The best of the collaborations involve Frusciante. I admit, I’m biased when it comes to the former Chili Peppers man. I think he’s the best guitarist of his generation and that the Peppers stink without him. This record marks one of Frusciante’s only forays into mainstream music since leaving the Peppers (most of his stuff has been experimental or electronic – or both), and if he’s serious about retiring from the music industry as he claimed in May, this could very well be the last thing we ever hear from him. If so, he’s going out with a bang. On the album’s soaring second single, “What Are The Chances,” Frusciante plays a melodic, David Gilmour-esque lead guitar that really gives the song it’s wings. For the bouncy, catchy “Butterfly Girl,” Frusciante revisits the loud, abrasive style he utilized on parts of “Stadium Arcadium” that earned him so many accolades. Finally, on “The Universe Alone,” he seamlessly transitions from his classic style of bouncy power chord-playing into a bluesy solo and distorted outtro. Frusciante brings a melodic sensibility and versatility that the band has lacked since Warren Cuccurullo left in 2001.

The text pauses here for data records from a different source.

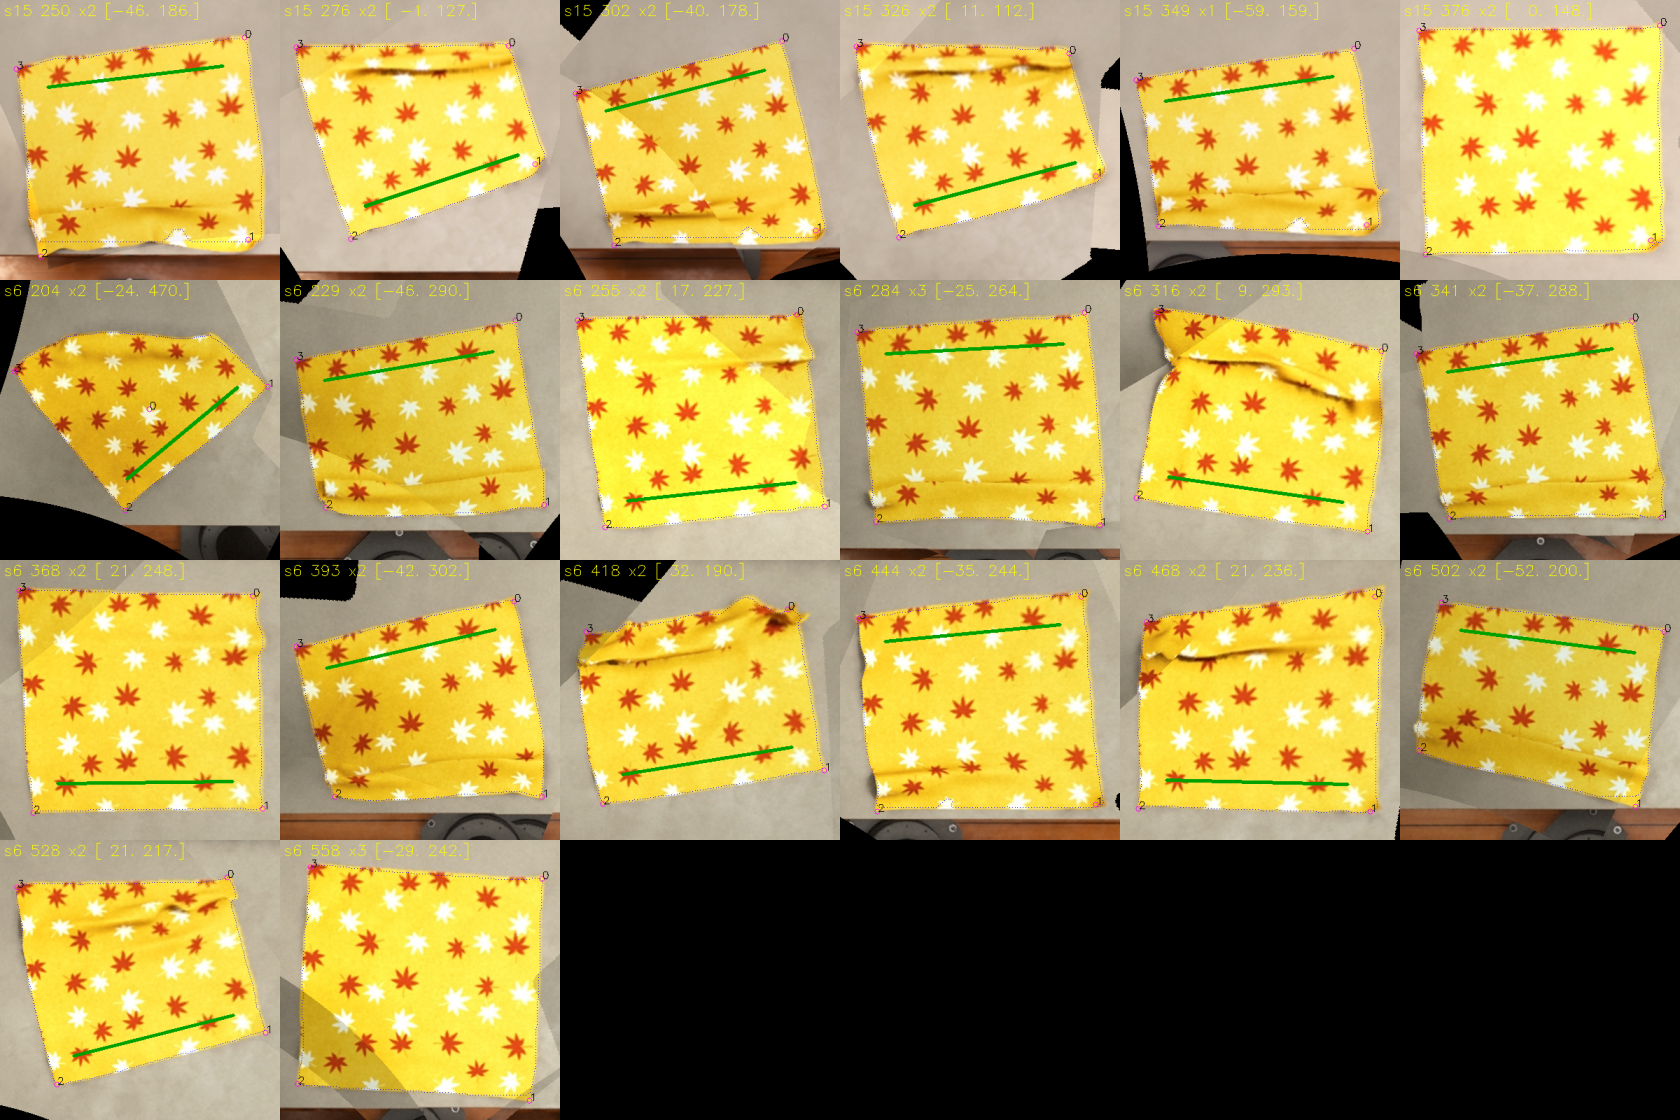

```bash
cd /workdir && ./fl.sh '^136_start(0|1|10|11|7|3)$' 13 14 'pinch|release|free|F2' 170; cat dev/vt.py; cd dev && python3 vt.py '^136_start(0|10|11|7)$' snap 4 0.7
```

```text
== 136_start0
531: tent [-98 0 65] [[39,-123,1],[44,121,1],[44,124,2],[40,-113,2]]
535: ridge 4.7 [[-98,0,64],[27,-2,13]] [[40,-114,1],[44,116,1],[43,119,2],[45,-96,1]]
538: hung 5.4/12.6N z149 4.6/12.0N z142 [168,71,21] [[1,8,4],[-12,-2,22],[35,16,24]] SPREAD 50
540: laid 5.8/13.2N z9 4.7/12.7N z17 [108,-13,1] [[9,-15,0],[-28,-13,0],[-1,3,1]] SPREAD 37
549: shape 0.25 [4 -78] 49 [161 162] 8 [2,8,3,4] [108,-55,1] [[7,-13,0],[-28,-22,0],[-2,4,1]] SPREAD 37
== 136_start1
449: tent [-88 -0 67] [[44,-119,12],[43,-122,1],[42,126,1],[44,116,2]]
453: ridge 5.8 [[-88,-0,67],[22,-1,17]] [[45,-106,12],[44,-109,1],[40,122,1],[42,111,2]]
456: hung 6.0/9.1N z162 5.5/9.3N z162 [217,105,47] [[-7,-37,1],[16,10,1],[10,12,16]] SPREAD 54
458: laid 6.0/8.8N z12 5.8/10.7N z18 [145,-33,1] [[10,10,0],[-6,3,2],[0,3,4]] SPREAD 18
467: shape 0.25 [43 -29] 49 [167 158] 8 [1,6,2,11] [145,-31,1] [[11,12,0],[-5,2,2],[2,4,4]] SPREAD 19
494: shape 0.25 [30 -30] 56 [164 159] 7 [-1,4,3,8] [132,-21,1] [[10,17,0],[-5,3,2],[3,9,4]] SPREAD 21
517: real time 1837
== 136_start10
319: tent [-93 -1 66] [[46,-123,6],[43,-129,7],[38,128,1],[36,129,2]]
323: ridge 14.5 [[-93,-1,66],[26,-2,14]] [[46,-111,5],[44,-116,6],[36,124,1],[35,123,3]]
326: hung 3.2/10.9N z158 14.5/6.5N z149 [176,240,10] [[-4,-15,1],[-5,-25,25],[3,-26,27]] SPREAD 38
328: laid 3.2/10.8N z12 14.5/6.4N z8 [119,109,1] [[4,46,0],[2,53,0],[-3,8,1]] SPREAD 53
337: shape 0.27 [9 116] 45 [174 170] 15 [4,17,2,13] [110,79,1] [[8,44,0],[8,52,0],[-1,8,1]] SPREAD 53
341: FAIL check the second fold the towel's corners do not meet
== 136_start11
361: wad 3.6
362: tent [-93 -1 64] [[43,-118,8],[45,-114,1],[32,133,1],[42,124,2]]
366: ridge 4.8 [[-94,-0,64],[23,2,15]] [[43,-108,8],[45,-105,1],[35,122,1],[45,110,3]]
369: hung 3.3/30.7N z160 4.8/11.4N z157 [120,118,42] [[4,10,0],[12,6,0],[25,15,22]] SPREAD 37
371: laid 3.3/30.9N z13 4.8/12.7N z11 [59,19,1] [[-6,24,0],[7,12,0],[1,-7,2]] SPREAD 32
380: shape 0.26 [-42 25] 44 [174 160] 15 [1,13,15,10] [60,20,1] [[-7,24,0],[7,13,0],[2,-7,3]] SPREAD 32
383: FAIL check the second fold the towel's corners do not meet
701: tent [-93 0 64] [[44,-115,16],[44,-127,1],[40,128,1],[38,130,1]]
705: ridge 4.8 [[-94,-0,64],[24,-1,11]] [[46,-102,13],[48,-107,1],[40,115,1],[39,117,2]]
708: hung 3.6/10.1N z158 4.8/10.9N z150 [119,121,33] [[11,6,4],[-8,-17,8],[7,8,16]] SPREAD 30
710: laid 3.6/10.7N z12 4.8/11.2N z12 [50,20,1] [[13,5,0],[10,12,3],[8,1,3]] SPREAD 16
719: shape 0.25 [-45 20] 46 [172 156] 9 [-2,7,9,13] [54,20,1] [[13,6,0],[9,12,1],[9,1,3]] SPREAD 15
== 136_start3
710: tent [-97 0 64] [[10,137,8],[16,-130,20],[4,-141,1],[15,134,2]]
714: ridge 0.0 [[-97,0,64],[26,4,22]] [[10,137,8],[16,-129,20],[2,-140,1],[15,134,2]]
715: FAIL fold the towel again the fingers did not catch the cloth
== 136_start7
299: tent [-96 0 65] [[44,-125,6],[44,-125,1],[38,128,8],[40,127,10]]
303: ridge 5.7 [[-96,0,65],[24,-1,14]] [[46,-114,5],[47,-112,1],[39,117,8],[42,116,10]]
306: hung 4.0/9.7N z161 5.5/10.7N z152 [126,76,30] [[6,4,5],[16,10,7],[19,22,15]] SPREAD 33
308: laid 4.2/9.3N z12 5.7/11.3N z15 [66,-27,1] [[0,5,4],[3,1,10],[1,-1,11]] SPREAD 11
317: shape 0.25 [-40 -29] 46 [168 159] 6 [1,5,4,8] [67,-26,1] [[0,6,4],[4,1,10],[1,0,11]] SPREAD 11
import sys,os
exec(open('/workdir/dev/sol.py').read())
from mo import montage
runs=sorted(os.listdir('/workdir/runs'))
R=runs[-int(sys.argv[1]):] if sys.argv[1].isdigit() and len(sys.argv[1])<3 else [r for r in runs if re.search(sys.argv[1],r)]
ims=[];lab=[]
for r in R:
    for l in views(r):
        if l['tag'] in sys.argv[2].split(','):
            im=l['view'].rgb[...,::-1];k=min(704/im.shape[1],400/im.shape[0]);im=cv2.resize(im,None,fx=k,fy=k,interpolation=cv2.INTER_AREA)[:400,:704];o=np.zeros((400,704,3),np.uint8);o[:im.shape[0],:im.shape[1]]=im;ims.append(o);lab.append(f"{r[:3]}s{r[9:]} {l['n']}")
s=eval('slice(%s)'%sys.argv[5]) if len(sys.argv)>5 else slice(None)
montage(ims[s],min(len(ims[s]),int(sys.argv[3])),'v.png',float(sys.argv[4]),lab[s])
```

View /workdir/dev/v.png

Listening to Frusciante’s last released recordings (I have my doubts that he’s really retiring, but he’s never really been about the spotlight) is reason enough to get this album. But there are other good moments on this record that don’t involve Frusciante. For one thing, Le Bon still sounds great and more than holds his own against two powerful vocalists in Monáe and Kiesza. Another highlight of the album is John Taylor’s bass playing. Taylor always seems to come alive when Rodgers produces him, and his bass lines are at their funkiest on the Rodgers co-produced songs “Pressure Off” and “Only in Dreams.” Lead single “Pressure Off,” in particular, sounds like another Rodgers-produced song from the Duran Duran back catalog – 1986’s “Notorious.”
All in all, “Paper Gods” is a decent collection of songs- some are even worthy additions to Duran Duran’s formidable library. As an album, however, it’s a disjointed affair that falls short of classics like “Rio,” “The Wedding Album” or “Seven and the Ragged Tiger.” Nevertheless, it’s worth a listen, if for no other reason than to experience John Frusciante’s genius one last time (probably).
UPDATE: 11/18/2015 – I actually listened to this album again, and I found that I liked it a lot more than I did when I first wrote this review. The songs are much catchier than I originally gave them credit for, and I found that I appreciated them more when I did my second listen to the album. I now give it an A-. “Danceophobia” is still a dumb song, though.